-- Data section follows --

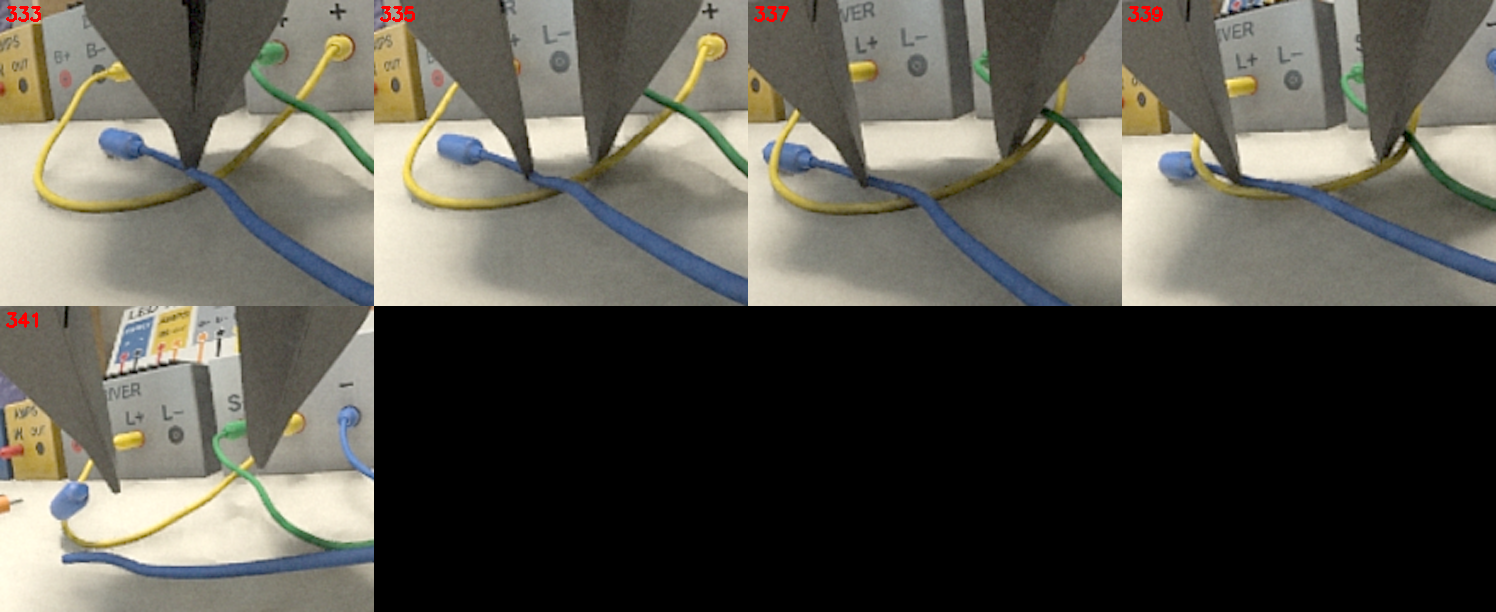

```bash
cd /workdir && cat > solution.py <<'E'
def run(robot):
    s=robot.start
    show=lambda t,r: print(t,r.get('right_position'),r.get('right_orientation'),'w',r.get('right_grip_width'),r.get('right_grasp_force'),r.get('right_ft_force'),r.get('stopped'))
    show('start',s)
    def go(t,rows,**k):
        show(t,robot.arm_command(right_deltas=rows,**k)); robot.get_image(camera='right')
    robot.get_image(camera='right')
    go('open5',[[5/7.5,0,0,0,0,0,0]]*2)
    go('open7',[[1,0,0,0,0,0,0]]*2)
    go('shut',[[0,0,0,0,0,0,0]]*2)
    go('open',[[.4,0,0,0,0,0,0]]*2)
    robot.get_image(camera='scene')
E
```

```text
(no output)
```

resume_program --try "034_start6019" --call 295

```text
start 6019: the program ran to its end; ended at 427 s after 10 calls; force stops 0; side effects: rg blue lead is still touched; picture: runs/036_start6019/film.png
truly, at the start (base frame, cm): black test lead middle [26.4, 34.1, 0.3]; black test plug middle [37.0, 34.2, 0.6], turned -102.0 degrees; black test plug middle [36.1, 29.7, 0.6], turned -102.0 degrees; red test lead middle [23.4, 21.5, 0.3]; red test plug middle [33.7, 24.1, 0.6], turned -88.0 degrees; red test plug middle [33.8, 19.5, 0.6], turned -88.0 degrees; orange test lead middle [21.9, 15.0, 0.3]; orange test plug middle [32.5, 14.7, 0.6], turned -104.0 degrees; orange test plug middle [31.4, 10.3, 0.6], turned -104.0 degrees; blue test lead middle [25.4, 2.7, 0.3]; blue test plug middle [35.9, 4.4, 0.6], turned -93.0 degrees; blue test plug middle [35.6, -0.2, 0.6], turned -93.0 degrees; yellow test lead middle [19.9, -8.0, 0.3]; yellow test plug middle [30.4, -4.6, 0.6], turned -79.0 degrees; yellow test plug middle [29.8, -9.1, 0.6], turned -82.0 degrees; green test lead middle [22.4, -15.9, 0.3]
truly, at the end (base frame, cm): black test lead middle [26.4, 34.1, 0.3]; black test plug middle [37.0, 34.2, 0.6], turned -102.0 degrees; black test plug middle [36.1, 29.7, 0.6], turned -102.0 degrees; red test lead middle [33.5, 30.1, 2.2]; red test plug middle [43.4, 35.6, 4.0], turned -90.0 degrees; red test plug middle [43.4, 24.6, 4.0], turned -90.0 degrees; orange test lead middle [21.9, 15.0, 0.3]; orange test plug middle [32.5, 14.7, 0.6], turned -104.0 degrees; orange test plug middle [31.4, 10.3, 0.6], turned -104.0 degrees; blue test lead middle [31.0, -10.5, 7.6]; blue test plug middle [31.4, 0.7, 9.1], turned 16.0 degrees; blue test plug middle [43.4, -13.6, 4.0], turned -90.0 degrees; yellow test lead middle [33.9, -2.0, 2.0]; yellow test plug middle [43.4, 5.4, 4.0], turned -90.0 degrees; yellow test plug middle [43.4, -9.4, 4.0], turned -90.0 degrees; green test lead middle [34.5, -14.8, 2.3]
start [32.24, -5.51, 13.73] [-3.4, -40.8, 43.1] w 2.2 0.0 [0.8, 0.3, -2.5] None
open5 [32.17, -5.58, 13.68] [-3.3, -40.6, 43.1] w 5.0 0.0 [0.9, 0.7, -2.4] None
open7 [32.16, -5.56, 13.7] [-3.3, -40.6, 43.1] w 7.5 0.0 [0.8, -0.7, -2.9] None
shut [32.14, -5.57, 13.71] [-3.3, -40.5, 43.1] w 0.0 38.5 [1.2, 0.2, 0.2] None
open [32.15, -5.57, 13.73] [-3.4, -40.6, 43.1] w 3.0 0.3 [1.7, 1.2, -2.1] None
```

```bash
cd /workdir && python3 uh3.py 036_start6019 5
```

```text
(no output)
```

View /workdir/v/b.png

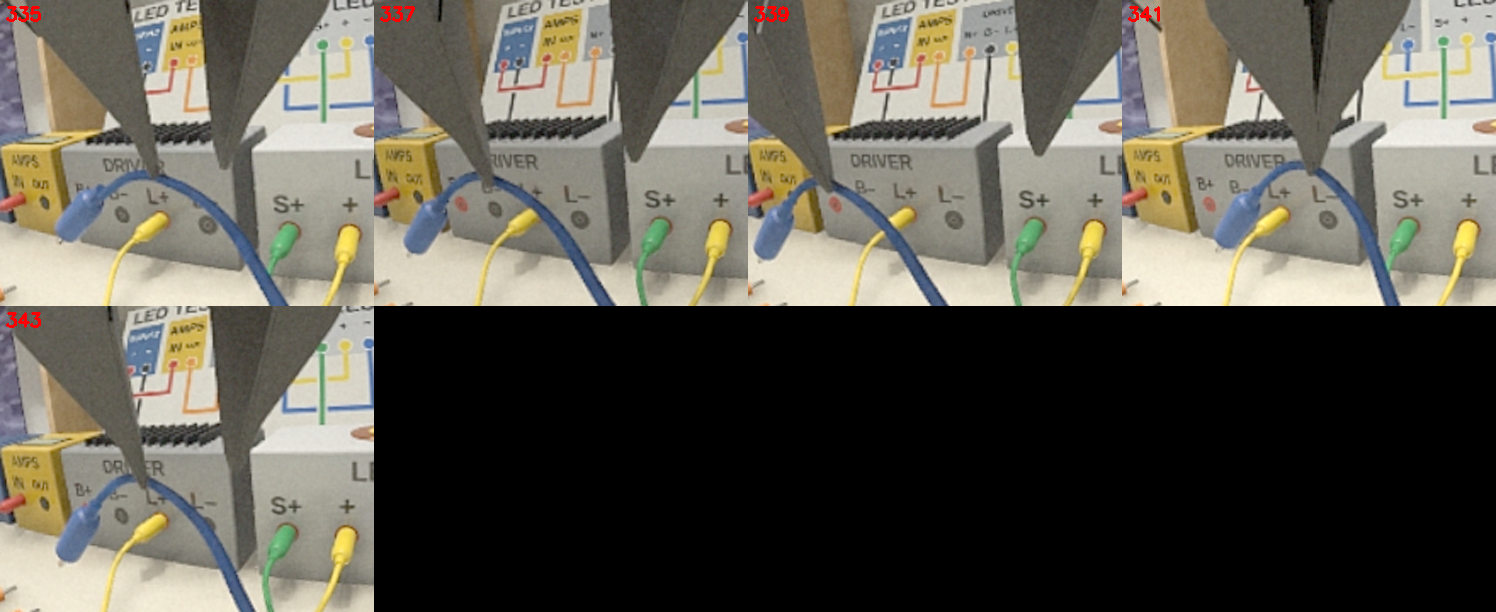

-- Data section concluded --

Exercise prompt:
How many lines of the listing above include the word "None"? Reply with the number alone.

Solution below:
5